Les solutions technologiques ne suffiront en aucun cas à construire un monde meilleur. Elles ne font que nous créer de nouveaux problèmes. Nous devons penser de manière holistique, nous concentrer sur les relations entre diverses dimensions de nos sociétés au lieu d’examiner chaque sujet séparément. Cette philosophie imprègne également les ODD. À notre arrivée à Genève en octobre 2020, nous voulons tenir des pourparlers de haut rang : avec des dirigeants de la Banque mondiale, du Fonds monétaire international et de l’Organisation mondiale du commerce. Parce que leurs politiques de développement, financières et commerciales sont en contradiction flagrante avec le contenu de l’Agenda 2030. Mais l’ONU n’en dit rien. La cohérence fait défaut.
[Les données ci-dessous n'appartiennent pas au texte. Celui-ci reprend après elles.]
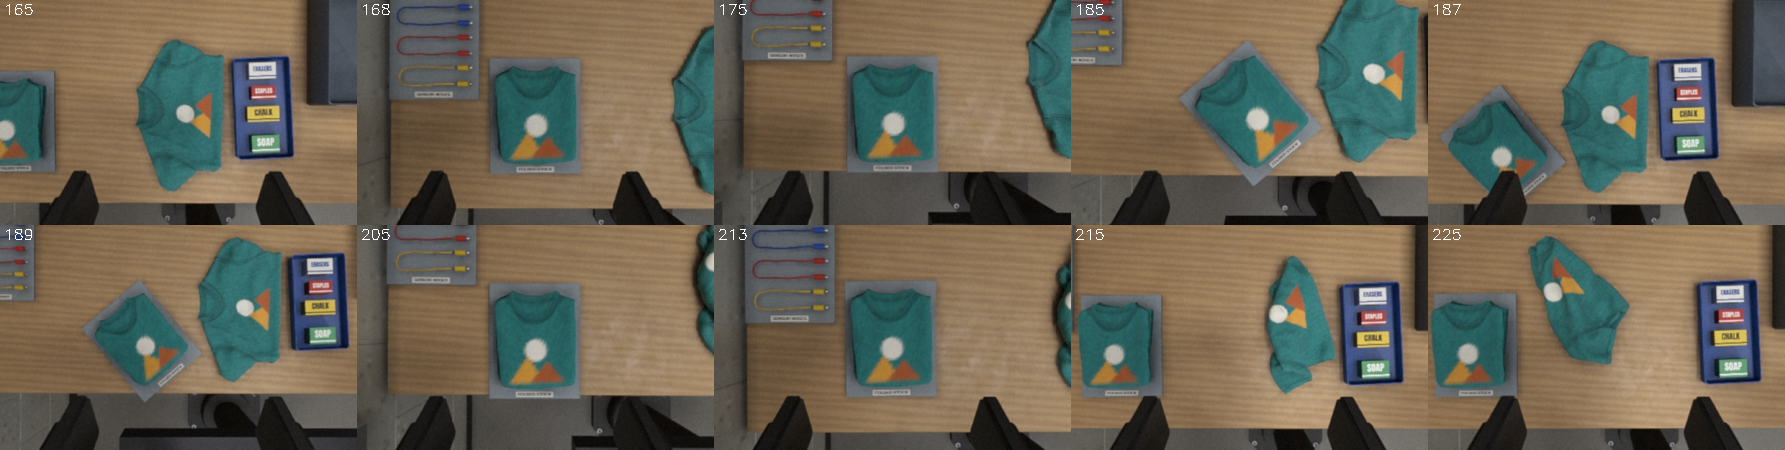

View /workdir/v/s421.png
Comment entendez-vous persuader ceux qui profitent de la situation actuelle de changer leur comportement ?
Jill Carr-Harris: Quand les gens découvrent le pouvoir d’un collectif, l’attrait trompeur de l’argent diminue. Les riches se murent de plus en plus dans des communautés fermées (gated communities) par crainte du monde extérieur. Mais leur individualisme ne les protège plus ; la sécurité ne peut être atteinte que conjointement, avec d’autres.
Comment expliquez-vous que votre message soit réellement entendu par des ministres et des leaders économiques ?
Rajagopal P.V.: Notre philosophie est celle de la résistance et du dialogue. L’une a besoin de l’autre. Les guerres ne prennent pas fin sur le champ de bataille, mais lorsque les adversaires retrouvent le chemin du dialogue. J’ai déjà fait cette expérience en 1972 : personne ne voulait parler avec les « bandits » sans terre de la vallée de Chambal et j’ai servi de médiateur entre des ministres et les hors-la-loi. Personne ne pouvait le croire quand ces derniers ont déposé leurs mitraillettes devant un tableau de Gandhi. Le passage de la violence ouverte au dialogue peut engendrer une force énorme. Malheureusement, de nombreux dirigeants ne savent toujours pas comment résoudre les conflits d’une manière civilisée ; ils se cachent plutôt derrière les forces de sécurité qui rouent les populations de coups. Personnellement, je suis convaincu qu’un monde meilleur présuppose une capacité de dialogue permettant de surmonter la polarisation. C’est ce à quoi nous nous préparons et c’est pourquoi nous viendrons à Genève en octobre 2020 pour mener un très sérieux dialogue. « Walk walk, talk talk ».
Rajagopal P.V. et Jill Carr-Harris
Rajagopal P.V. (né en 1948) provient de l’État indien du Kerala. Le fils d’un indépendantiste a étudié ingénieur agronome et a fondé l’organisation Ekta Parishad en 1991. Elle lutte pour les droits de la population rurale selon les principes de la non-violence du Mahatma Gandhi. Au centre du mouvement se trouvent les réformes agraires, la fin des expulsions et les instances de résolution des conflits fonciers qui fonctionnent.
Jill Carr-Harris est sa compagne de vie depuis 1993. Née au Canada, elle vit en Inde depuis plus de 30 ans, où elle fait de la recherche et enseigne la non-violence et la paix, avec un accent particulier sur les femmes et le développement.